To be sure, we live in a moment of daunting challenges. From climate change and the need to transition to a post-carbon economy, to the threat of new zoonotic disease, to inadequate health care for many, to the crisis of the unhoused, it’s a long list, frankly. But as with every other challenge humanity has faced, the answers will be found both in the access to knowledge as well as the creation of new knowledge. Right now, those answers are spread across countless billions of separate pages on the internet. But not for long. This is the promise of LLMs, to provide access to the combined wisdom of billions of people is the superpower — the synthesized single intellect — that will propel us forward as a species. Our path to solving our biggest challenges is in harnessing everyone’s knowledge and wisdom present in the Agora.

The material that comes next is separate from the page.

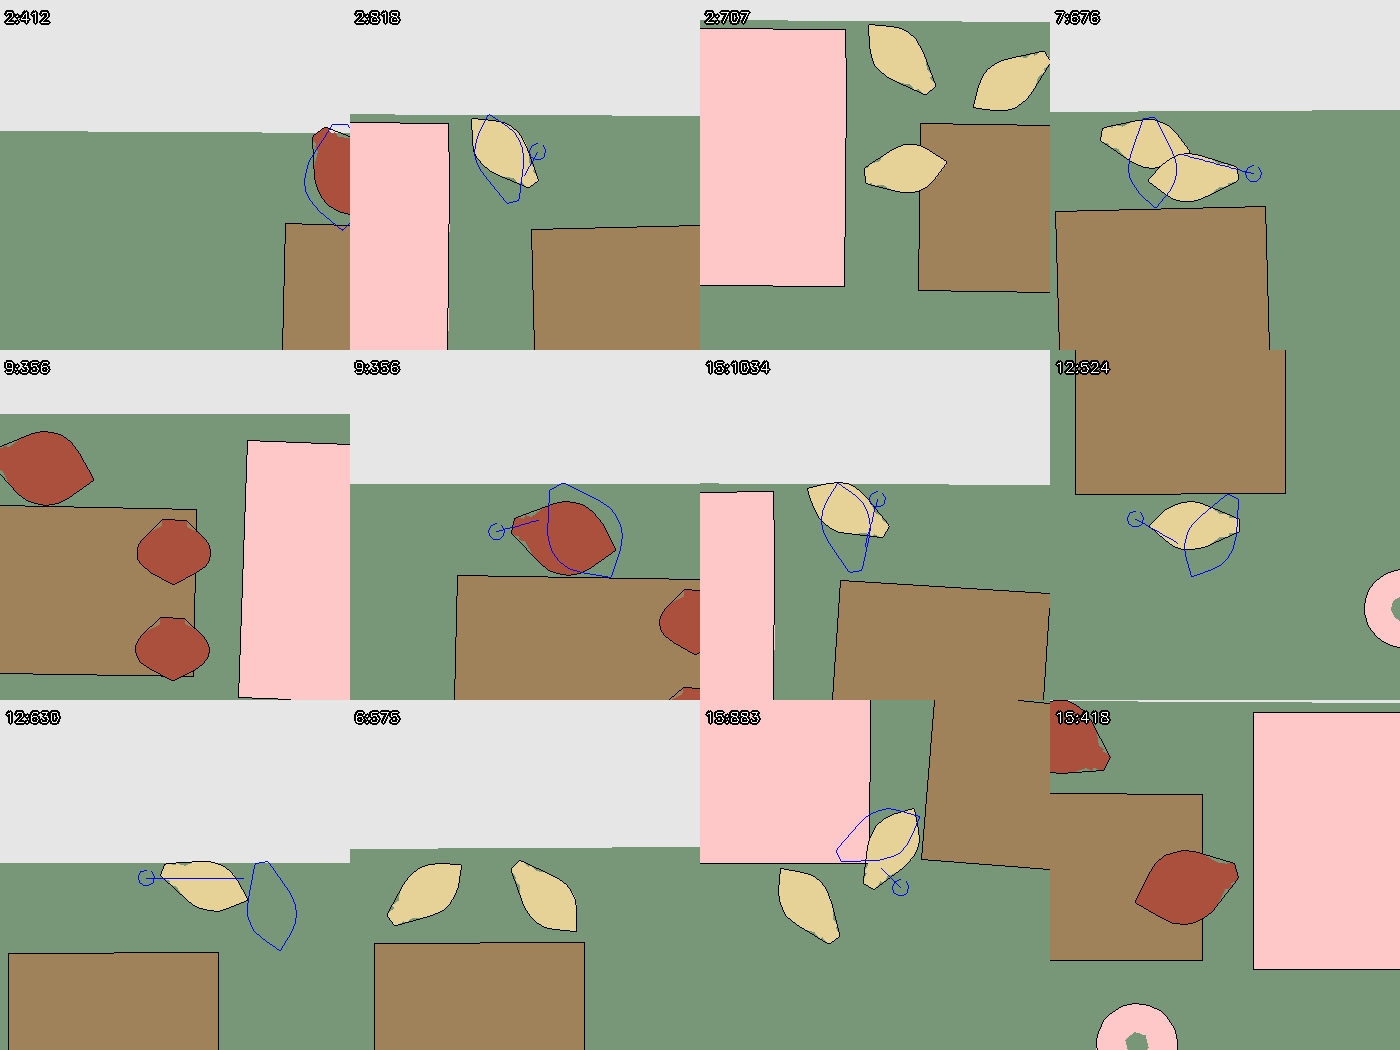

Of course, we must be prudent in how we proceed. Each advance we’ve discussed — DNA, brains, speech, writing, printing, the digital age, and all the rest, has brought disruption, and LLMs will as well. But our species is on cusp of a great leap forward the likes of which we can scarcely imagine. It’s amazing to contemplate how far we’ve come in four billion years. It’s even more amazing to contemplate how far we have to go. Our best is yet to come.